Talkwrench
Hoonigan
2Deep, Just been browsing over your work again mara....You must have been involved in some interesting/big builds to achieve the skillset you have required without going to college and making a living from it. What I'm getting at is I have been fiddling with cars (mostly Jap) for 6ish years and a fair few man-hours and the limit of my know-how ends at the changing a head gasket level!! LOL!!! What have you been involved in mate? Dog's body for a touring car team!??? lol!!
Christ! I could talk your ear off all night with the projects I've been involved in both for business & pleasure. I'm 30 this year and have been in the Engineering arena since I left school. I'm a timed served electronics engineer and spent a couple of years at uni afterwards learning how to solid model using Autodesk Inventor & solidworks. I spent nearly 5 years in South Africa as an engineering project manager / designer / commissioning engineer mostly for water treatment plants but I've designed & built caustic dissolving plants, syrup tank automated cleaning systems, reverse osmosis plants, DI plants! The list just goes on & on so I've learnt a thing or two along the way. My welding interest came about after supervising welding teams in Kenya building a coca cola factory as well as working for a company that built aluminium boats. A good friend in SA was a very competitive super bike racer so I was his crew! I kept the bike in tip top condition for him even changed his damn tyres needless to say he won the 2 seasons I was able to help him, I myself use to ride alot of MX and enduros and always rebuilt my own engines and they are 1/4 of a superbike nowadays. I also repaired gearboxes for a year, from everything from trucks to race cars. I have always worked on cars from the age of 15 and they are my real passion, I've just never had the time to build one really. My job at the moment is working for a military hardware manufacturer as a project manager, I'm in the middle of developing a new machining process to hold the wings & tails on a plane!!!!! No pressure, I'm using the same machine they use to bore than Maclaren SLR blocks. So as you can see I have been very fortunate in my employment and have had some awesome jobs that have taken me into all manner of industries and processes.
I hope that doesn't make me sound like a knob!?! Its just an insight to what I have been involved in without going into the boring details. But I think if you know how to torque a bolt and use a micrometer you can build a motor, if you can change a head gasket your on to a winner and welding is just practice, I taught myself!
just been reading your thread over and noticed you are using the 2 litre ABF crank? hope so as my mate has one spare sorry for the questions as im new to the 1.8t motors....
Thats right, But its a lot of work to get it in there and I can't really recommend doing it.
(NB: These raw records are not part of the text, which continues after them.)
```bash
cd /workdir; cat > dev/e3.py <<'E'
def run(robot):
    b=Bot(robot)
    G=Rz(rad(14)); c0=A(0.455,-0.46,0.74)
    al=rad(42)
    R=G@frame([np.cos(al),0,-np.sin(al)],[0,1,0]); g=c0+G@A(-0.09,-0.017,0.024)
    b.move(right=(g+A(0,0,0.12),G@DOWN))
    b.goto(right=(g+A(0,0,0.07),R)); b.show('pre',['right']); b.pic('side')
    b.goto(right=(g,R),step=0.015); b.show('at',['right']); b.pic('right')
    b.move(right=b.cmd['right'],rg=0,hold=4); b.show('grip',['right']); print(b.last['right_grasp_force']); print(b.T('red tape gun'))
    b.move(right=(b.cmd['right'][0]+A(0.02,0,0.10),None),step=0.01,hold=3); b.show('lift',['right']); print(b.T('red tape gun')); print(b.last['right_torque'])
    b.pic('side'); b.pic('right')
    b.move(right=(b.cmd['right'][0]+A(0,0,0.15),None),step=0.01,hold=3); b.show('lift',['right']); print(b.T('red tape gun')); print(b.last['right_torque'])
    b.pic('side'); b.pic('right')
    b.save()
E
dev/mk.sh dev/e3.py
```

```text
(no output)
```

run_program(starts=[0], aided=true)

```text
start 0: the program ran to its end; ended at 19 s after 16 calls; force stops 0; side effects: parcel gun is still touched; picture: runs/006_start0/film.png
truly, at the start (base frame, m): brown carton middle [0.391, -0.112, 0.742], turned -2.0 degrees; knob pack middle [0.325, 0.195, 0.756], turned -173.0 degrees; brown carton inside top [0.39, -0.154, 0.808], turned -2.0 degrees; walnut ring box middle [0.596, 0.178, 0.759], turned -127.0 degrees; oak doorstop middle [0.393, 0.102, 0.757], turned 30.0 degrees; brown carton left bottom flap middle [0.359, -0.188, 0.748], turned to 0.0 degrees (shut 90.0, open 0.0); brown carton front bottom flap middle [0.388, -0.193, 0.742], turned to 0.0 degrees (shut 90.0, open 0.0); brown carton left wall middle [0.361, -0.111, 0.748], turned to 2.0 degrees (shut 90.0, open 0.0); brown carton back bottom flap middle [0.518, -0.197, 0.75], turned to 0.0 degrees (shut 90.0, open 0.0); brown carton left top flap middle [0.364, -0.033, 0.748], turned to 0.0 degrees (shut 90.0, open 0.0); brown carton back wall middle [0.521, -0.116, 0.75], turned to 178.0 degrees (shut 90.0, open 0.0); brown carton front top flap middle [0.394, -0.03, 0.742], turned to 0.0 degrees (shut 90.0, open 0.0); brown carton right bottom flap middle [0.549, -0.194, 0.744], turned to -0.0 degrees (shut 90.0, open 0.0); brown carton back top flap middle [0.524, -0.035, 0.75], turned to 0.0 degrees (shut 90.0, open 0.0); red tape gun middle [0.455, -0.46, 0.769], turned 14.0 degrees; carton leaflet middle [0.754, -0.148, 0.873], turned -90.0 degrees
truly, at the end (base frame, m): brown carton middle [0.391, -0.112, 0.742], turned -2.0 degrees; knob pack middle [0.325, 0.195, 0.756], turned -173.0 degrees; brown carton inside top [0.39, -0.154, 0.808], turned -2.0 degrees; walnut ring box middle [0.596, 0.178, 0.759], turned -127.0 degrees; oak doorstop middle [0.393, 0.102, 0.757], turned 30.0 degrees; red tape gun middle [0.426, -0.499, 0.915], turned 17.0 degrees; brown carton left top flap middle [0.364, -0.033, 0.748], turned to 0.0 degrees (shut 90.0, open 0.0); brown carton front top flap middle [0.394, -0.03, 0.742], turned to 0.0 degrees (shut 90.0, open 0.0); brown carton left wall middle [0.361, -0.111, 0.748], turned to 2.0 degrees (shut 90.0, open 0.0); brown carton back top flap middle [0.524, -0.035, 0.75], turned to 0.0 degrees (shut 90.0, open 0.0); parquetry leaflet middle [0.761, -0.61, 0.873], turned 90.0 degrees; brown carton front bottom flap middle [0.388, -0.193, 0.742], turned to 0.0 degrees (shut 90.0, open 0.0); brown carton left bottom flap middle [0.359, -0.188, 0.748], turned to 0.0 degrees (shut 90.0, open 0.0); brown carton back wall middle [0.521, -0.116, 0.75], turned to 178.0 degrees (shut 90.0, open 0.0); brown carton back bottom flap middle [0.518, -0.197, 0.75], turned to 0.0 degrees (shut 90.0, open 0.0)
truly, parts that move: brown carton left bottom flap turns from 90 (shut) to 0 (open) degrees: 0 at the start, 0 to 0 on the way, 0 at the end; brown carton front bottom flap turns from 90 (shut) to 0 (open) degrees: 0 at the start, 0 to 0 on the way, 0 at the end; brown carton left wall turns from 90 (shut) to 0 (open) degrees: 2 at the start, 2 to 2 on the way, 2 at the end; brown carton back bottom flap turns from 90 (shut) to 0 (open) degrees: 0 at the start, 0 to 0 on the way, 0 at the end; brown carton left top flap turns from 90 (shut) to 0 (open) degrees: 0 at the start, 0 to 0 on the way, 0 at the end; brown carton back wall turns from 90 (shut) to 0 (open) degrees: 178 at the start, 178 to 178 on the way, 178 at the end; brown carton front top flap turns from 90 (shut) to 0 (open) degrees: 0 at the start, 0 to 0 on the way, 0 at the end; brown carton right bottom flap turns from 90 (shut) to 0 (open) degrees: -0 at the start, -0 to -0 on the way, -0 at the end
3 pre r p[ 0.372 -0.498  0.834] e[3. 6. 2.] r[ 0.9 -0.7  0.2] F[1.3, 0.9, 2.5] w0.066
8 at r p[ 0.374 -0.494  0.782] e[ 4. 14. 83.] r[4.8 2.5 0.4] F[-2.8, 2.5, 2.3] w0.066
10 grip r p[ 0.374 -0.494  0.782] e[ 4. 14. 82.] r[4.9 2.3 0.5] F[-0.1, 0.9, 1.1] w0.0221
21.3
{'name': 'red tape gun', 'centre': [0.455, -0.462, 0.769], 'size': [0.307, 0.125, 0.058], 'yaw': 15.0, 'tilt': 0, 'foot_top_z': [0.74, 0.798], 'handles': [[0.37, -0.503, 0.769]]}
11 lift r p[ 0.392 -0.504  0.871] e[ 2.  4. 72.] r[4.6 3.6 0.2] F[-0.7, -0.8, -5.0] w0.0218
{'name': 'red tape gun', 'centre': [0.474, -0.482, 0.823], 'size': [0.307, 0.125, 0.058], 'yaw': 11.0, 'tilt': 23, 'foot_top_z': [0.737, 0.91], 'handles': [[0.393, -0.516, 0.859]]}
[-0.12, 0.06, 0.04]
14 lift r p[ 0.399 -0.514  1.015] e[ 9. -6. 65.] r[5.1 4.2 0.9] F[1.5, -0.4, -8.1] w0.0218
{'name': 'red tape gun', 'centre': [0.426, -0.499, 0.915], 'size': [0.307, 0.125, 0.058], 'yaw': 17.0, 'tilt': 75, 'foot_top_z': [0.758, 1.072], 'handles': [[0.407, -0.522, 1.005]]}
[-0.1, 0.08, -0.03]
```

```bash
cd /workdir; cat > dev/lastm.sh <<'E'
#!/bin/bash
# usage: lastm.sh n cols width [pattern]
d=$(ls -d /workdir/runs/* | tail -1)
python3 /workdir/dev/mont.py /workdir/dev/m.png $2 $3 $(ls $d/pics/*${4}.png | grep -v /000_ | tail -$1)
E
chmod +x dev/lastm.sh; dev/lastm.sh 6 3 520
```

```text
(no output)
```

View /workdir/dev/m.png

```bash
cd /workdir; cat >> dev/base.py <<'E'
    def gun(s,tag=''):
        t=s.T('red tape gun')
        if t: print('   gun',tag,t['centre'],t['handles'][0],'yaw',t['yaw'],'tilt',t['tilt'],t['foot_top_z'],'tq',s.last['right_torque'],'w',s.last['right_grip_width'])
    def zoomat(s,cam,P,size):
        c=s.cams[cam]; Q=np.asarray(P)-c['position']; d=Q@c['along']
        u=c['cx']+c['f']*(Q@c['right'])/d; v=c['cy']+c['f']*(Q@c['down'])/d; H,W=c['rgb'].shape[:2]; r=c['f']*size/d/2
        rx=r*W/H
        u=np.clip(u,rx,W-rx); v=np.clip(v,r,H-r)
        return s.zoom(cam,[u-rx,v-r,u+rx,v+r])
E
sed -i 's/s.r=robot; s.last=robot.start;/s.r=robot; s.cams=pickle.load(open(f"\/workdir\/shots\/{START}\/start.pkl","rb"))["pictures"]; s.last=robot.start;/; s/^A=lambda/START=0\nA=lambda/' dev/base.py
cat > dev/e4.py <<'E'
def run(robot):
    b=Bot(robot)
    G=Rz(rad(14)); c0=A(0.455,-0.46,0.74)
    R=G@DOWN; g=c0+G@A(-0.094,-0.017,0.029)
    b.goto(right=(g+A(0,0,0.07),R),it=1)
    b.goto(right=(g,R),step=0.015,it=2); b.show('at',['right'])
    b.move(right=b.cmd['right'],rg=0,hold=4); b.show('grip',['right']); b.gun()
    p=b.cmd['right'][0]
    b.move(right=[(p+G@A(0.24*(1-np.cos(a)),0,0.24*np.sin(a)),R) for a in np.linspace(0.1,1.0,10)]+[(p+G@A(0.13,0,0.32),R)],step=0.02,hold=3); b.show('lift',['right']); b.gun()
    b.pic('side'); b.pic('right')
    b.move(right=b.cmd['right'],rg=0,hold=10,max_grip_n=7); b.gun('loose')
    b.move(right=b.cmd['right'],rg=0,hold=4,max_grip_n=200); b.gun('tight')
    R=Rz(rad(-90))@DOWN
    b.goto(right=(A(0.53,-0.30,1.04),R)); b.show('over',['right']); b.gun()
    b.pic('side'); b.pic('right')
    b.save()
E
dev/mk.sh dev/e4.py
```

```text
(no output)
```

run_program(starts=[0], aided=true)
I don't know my S3's but if it has the 058 block you could use that crank but like I said its a bitch to get in, certainly not for the faint hearted. The rod stroke ratio is right on the limits of what you want aswell. If your going all out fella and you have an 058 block considered swapping for a tall deck block and go 2.2, better rod stroke ratio and obviously more potential or if your a proper badass go for an R32 motor with a silly turbo and destroy some gearboxes! Just like this thing:-
http://www.youtube.com/watch?v=4Id2O0vC7Lk
I see you've already had a VR6T so you would be well in your comfort zone.:icon_thumright:
If I could start again I WOULDN'T build the motor I now have!